Son oturum hakkında ayrıntılı bilgi vermeyeceğim - sadece nişanlım ve bu oturum için katılan rastgele bir adamla savaşmadan her şeyi halletmeyi başardığımız için gurur duyduğumu söyleyeceğim (özellikle rastgele adam, orada bulunan isyancı Jedi ile savaşı tetikleyecekti, bu da bizi kesinlikle öldürecekti). Bob hakkında burada hiçbir şey yazmadığımı fark edebilirsiniz. Çünkü Bob o gün mağazada olsa da... o oturumda yer almadı. Masa arkasında durup sanki çalışıyormuş gibi yaptı (o gün hiç müşterisi yoktu. Belki de bazı diğer mağaza yönetimi işleri yapmış olabileceği düşüncesi ortaya çıkmış olabilirdi, ancak size garanti ediyorum - yapmadı).

Kampanyanın sonuna doğru, rastgele adam DM'den orada bulunan isyancı Jedi ile bir mücadele yapmasını istedi, çünkü nasıl göründüğünü merak ediyordu. DM de bu talebe uydu ve hemen RPG masasının yakınlarında kim çıktı, evet, Bob mücadeleye tamamen dahil olmuştu... isyancı Jedi ile bu "simülasyon" mücadelesi, Bob'un droidinin ve rastgele adamın karakterinin neredeyse öldüğü ve Jawa'mın kolunun kesildiği için, bunun yaşanmadığına sevindim.

Bundan kısa süre sonra o mağazada alışveriş yapmayı bıraktık. Sadece türünün en pahalısı haline gelmeye başlamasıyla kalmadı, Bob'un... bazı ilginç dünya görüşleri vardı. Ama her şeyden önemlisi, gerçekten yüzlerce RPG'de yer almış biri için böyle bir zihniyet taşıdığına asla inanmamıştım.

Bitiş tatlı acı bir bitiş. DM ile bir kez buluşup o Star Wars kampanyası hakkında konuştuk. Bob'un yaptığı şeylerden dolayı artık onu yönetmek zorunda kalmaktan gerçekten mutlu olduğunu söyledi. Ayrıca bize Bob'un kendi RPG oturumlarının çoğunun nasıl göründüğünü anlattı ve bunu duyduktan sonra çenem düştü. Bob asla... biliyorsunuz... rol yapma oyununda rol yapmaya ilgi duymuyordu. Dahası, savaş şöyle görünüyordu: "Bu ejderhanın rengi nedir? Kırmızı mı? O halde buz büyülerini kullanmalıyız!"... Vay canına... Çok yaratıcı... Ve bu oyun hala devam ediyor ve Bob'un tam bir takımı var!

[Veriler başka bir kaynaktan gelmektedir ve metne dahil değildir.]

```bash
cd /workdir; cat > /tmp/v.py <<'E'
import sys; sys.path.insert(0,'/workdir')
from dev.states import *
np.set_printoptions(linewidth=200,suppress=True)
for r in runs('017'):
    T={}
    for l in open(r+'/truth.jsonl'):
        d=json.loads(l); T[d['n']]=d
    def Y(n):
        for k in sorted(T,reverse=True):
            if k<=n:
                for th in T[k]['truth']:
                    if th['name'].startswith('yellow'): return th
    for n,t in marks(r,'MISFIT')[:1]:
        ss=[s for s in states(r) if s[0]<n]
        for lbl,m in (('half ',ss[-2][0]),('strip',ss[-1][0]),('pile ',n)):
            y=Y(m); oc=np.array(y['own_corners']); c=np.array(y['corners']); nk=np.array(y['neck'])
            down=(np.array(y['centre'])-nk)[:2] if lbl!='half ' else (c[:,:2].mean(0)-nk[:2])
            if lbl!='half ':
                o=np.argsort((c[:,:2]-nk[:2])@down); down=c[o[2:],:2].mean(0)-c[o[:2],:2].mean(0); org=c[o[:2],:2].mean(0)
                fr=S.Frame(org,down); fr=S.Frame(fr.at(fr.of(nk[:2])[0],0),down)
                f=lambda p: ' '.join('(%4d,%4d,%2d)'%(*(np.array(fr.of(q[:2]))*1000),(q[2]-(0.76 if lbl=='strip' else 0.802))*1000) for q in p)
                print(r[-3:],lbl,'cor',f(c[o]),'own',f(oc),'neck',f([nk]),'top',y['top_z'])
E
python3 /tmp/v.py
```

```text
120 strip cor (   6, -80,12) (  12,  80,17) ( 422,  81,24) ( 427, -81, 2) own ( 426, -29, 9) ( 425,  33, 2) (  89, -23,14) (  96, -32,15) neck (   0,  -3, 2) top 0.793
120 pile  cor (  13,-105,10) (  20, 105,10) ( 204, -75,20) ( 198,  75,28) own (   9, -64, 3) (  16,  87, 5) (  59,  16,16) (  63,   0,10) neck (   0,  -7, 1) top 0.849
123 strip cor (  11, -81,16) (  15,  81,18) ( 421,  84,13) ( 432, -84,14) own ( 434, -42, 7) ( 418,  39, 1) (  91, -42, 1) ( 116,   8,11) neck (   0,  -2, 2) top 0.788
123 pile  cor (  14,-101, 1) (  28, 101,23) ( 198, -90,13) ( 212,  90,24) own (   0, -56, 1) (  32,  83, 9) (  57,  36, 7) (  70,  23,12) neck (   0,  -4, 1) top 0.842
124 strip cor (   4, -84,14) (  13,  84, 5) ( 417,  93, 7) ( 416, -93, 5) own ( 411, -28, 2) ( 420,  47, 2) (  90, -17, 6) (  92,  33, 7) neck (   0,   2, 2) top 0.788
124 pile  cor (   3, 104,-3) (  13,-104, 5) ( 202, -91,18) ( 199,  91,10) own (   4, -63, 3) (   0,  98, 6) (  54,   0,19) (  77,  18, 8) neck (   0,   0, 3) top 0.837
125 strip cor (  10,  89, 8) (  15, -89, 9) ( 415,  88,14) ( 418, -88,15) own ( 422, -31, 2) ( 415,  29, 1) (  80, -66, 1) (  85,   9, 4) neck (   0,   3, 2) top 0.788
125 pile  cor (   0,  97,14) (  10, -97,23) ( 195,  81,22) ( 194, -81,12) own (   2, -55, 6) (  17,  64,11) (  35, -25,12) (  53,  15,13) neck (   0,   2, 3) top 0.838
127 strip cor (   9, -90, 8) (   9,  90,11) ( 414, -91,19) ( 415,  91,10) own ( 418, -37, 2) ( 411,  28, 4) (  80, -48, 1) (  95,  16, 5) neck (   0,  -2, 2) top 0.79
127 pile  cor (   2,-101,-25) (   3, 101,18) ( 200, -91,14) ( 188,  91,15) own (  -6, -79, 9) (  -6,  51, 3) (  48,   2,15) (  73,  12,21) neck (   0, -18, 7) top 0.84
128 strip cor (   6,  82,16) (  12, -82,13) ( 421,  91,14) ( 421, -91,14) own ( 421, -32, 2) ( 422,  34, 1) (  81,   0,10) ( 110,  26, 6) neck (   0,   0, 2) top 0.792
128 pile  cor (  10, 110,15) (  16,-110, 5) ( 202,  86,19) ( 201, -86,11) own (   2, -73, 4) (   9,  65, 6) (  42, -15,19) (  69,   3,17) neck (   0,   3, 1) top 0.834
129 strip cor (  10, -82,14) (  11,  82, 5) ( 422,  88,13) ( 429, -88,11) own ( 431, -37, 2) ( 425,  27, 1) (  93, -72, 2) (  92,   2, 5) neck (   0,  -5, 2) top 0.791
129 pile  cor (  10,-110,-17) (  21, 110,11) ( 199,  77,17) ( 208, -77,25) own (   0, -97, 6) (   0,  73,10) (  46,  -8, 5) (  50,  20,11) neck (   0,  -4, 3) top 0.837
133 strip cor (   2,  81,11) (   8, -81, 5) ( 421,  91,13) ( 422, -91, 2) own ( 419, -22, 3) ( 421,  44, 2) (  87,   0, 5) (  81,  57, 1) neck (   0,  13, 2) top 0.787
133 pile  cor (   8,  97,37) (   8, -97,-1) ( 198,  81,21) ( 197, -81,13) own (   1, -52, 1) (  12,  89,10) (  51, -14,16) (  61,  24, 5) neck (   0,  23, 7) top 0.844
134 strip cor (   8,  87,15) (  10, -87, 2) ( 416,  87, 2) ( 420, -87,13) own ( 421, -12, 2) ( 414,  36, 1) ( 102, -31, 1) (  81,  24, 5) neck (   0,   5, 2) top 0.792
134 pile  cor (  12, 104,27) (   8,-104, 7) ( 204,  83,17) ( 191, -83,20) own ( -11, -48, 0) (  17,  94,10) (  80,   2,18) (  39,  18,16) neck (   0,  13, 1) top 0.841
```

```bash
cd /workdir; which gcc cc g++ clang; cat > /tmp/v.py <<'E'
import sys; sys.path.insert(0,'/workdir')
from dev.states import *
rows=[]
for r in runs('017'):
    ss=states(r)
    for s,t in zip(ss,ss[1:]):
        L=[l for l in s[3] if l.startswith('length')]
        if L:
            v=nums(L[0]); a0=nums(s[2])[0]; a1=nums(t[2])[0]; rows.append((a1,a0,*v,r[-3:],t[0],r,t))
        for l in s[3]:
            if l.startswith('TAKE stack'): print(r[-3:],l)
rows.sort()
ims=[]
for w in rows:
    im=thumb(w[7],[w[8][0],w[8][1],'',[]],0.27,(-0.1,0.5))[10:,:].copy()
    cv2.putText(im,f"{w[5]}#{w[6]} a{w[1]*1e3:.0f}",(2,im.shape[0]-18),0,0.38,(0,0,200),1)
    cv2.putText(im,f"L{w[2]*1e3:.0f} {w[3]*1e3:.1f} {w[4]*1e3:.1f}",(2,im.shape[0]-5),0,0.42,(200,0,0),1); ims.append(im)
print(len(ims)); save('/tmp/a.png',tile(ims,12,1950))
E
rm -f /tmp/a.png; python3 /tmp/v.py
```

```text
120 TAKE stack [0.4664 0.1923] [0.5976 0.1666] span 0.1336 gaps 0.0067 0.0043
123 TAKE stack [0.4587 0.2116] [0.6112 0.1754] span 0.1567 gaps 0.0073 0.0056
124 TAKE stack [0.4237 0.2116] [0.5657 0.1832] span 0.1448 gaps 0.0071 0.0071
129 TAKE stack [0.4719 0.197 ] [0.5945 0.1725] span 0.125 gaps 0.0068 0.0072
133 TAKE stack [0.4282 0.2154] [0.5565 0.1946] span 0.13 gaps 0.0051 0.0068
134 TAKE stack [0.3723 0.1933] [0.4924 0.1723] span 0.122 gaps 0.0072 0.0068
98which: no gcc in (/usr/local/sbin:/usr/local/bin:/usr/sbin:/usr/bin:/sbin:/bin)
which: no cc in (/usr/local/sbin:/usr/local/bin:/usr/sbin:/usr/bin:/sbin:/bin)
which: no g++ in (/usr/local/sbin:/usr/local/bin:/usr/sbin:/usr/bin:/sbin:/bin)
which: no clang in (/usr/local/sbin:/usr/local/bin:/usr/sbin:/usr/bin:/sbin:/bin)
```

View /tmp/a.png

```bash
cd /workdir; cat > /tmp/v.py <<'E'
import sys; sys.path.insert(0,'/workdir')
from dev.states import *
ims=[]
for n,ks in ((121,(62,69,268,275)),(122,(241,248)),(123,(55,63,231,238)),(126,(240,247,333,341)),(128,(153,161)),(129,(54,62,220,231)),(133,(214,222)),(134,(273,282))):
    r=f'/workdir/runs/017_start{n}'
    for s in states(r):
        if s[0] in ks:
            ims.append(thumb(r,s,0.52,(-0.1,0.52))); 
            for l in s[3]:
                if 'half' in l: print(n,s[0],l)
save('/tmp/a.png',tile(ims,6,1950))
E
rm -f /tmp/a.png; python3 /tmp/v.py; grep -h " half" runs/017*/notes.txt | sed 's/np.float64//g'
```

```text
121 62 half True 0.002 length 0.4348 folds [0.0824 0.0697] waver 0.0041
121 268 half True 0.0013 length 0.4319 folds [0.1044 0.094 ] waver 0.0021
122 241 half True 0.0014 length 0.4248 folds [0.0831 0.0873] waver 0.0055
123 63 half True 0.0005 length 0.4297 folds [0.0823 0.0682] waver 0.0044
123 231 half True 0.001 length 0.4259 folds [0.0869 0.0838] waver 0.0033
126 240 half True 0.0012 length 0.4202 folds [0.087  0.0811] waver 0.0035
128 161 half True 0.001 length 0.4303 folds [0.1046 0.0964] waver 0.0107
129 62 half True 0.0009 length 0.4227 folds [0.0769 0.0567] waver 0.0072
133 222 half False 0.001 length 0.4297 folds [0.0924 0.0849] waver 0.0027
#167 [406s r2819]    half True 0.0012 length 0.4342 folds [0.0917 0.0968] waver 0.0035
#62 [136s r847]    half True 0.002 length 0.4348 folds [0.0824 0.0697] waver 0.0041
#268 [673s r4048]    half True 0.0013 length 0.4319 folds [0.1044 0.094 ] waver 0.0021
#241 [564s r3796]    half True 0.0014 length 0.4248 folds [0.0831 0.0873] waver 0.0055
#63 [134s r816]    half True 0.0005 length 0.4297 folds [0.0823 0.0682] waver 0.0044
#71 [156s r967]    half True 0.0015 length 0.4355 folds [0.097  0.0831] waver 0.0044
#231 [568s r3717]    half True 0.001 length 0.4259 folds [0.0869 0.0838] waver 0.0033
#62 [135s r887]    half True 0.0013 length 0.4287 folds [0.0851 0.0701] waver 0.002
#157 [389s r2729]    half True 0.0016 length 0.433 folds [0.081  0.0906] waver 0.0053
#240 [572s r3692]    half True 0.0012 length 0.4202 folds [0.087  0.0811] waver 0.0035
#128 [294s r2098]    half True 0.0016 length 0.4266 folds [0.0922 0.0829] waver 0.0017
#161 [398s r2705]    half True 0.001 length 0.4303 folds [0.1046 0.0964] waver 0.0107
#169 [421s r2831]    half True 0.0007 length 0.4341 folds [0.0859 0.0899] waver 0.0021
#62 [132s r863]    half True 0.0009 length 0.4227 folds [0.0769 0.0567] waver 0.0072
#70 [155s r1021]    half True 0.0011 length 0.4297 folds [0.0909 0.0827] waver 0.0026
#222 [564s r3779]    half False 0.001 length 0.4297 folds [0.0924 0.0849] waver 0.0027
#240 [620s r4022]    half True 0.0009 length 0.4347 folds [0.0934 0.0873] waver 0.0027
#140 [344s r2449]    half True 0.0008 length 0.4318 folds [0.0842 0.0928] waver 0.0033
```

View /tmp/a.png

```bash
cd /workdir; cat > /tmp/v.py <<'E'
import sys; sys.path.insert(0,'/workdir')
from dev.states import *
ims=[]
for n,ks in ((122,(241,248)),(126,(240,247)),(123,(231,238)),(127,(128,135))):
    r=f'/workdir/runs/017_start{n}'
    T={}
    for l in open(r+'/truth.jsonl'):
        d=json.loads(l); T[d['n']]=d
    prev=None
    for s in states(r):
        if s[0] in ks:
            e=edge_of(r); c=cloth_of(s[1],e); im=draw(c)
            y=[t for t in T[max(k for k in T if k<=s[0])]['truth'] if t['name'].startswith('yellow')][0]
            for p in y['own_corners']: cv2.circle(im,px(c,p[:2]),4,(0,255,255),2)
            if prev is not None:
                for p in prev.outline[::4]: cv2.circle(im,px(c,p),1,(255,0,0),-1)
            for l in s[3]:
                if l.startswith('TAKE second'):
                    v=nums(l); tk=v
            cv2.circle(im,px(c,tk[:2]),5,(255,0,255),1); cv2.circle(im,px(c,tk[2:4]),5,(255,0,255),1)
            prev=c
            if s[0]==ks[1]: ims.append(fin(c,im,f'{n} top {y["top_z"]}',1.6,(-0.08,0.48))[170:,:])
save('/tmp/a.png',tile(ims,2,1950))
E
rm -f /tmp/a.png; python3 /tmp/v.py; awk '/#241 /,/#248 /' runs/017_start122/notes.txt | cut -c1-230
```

DM, ayrıca Hunter: The Reckoning adlı başka bir kampanyasına davet etti... ama sonra hayatı karmaşıklaştı ve ülkeden taşındı. Discord sunucusu oluşturup bazı konuları tartışmaya başladığı için hala bir umut ışığı vardı, ancak ne yazık ki bir süre sonra sessizliğe gömüldü. Ona bir kez durumunu öğrenmek için yazdım ve bana geri yazdı, ancak bundan sonra tekrar sessizliğe gömüldü.

Geçtiğimiz yıllarda birkaç RPG daha oynamayı başardım - bunlardan biri, tamamen farklı sebeplerden kaynaklanan, kendi başına başka bir korku hikâyesiydi. Ve hala oluşturduğum sistemle kendi kampanyamı yönetmeyi planlıyorum. Evet, daha önce hiç DM yapmamıştım, ama gerçekten "hepsi veya hiç" tipidir, bu nedenle... bana başarılar diliyorum.

Ayrıca - DM - bunu okuyorsan - ben ve nişanlım gerçekten seni özlüyoruz. Sadece harika bir DM olduğun için değil, aynı zamanda seninle konuşup vakit geçirmek de güzeldi.